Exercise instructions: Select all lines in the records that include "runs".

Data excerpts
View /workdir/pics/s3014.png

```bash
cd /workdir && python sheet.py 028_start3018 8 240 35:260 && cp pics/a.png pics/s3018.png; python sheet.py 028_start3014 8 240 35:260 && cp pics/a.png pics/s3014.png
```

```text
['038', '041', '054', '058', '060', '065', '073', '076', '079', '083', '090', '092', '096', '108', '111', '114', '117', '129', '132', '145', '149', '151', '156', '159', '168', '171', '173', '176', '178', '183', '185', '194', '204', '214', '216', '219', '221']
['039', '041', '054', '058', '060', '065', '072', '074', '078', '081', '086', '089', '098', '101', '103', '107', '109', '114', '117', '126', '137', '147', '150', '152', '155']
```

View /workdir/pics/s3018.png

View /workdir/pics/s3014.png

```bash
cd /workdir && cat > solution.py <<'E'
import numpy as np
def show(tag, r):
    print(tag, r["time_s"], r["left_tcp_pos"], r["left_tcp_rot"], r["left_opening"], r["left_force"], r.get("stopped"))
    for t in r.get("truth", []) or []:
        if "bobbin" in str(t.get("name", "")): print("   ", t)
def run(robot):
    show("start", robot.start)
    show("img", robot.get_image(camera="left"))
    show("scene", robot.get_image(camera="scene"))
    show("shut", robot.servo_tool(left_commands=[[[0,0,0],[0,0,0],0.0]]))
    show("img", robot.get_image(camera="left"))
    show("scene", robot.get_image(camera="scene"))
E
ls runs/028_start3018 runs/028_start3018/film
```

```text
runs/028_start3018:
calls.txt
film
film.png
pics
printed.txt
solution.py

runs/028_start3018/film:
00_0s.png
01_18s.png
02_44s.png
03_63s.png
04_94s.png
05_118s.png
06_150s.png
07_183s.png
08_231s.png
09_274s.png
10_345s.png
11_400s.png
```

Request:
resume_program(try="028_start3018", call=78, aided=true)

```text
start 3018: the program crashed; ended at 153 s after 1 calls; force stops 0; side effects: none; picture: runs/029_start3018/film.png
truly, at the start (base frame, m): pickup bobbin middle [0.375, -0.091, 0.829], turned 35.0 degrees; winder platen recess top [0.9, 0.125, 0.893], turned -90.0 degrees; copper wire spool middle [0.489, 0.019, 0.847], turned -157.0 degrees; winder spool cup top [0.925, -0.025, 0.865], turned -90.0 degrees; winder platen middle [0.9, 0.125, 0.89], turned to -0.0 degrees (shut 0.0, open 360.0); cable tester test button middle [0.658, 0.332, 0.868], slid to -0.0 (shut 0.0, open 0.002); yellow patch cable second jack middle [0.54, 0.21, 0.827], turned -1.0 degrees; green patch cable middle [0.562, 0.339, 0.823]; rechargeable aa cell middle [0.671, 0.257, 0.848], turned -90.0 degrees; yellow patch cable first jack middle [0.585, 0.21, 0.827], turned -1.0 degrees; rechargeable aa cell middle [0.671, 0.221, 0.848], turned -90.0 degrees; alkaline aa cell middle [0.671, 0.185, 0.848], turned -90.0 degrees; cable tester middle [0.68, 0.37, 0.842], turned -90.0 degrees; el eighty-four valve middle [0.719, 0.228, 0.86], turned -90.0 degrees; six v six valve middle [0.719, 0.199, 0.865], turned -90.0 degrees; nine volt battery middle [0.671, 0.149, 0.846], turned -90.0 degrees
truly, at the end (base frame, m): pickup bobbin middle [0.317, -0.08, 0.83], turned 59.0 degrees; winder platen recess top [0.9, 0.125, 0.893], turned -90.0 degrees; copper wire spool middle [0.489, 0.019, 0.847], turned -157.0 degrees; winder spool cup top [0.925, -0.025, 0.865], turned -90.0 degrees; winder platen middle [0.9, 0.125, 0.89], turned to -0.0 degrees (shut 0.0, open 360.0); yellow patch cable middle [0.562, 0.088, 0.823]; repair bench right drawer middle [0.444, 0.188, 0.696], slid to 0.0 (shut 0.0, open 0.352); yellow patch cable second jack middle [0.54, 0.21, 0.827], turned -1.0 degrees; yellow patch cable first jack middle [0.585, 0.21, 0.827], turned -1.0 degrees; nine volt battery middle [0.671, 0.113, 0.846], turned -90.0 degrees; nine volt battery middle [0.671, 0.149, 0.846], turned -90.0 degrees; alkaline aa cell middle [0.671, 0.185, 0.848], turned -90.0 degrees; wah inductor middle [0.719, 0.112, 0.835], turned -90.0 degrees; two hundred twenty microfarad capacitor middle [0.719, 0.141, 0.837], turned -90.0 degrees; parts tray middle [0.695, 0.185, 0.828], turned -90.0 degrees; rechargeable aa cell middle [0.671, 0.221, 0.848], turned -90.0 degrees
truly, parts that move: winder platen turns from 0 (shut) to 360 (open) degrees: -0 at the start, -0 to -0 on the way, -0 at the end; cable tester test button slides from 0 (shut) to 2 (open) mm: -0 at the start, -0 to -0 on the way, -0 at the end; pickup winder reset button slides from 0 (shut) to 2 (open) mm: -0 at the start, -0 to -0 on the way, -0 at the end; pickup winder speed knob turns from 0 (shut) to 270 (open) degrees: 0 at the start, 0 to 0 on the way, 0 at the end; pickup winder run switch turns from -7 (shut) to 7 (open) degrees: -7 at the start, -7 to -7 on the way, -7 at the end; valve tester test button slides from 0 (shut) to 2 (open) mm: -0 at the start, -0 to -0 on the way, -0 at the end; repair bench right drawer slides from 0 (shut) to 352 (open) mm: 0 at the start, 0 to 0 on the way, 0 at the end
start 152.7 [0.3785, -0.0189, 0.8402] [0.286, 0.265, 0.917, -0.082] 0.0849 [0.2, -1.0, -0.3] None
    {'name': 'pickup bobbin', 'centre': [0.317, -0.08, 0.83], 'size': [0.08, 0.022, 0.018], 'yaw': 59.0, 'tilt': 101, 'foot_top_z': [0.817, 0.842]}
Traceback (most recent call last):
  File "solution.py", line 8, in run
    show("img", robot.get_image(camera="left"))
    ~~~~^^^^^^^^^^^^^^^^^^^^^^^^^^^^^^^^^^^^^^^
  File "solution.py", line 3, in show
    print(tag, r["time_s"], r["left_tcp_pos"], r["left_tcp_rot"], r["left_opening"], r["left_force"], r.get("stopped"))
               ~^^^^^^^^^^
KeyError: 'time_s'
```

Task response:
ls runs/028_start3018 runs/028_start3018/film
runs/028_start3018:
runs/028_start3018/film:
start 3018: the program crashed; ended at 153 s after 1 calls; force stops 0; side effects: none; picture: runs/029_start3018/film.png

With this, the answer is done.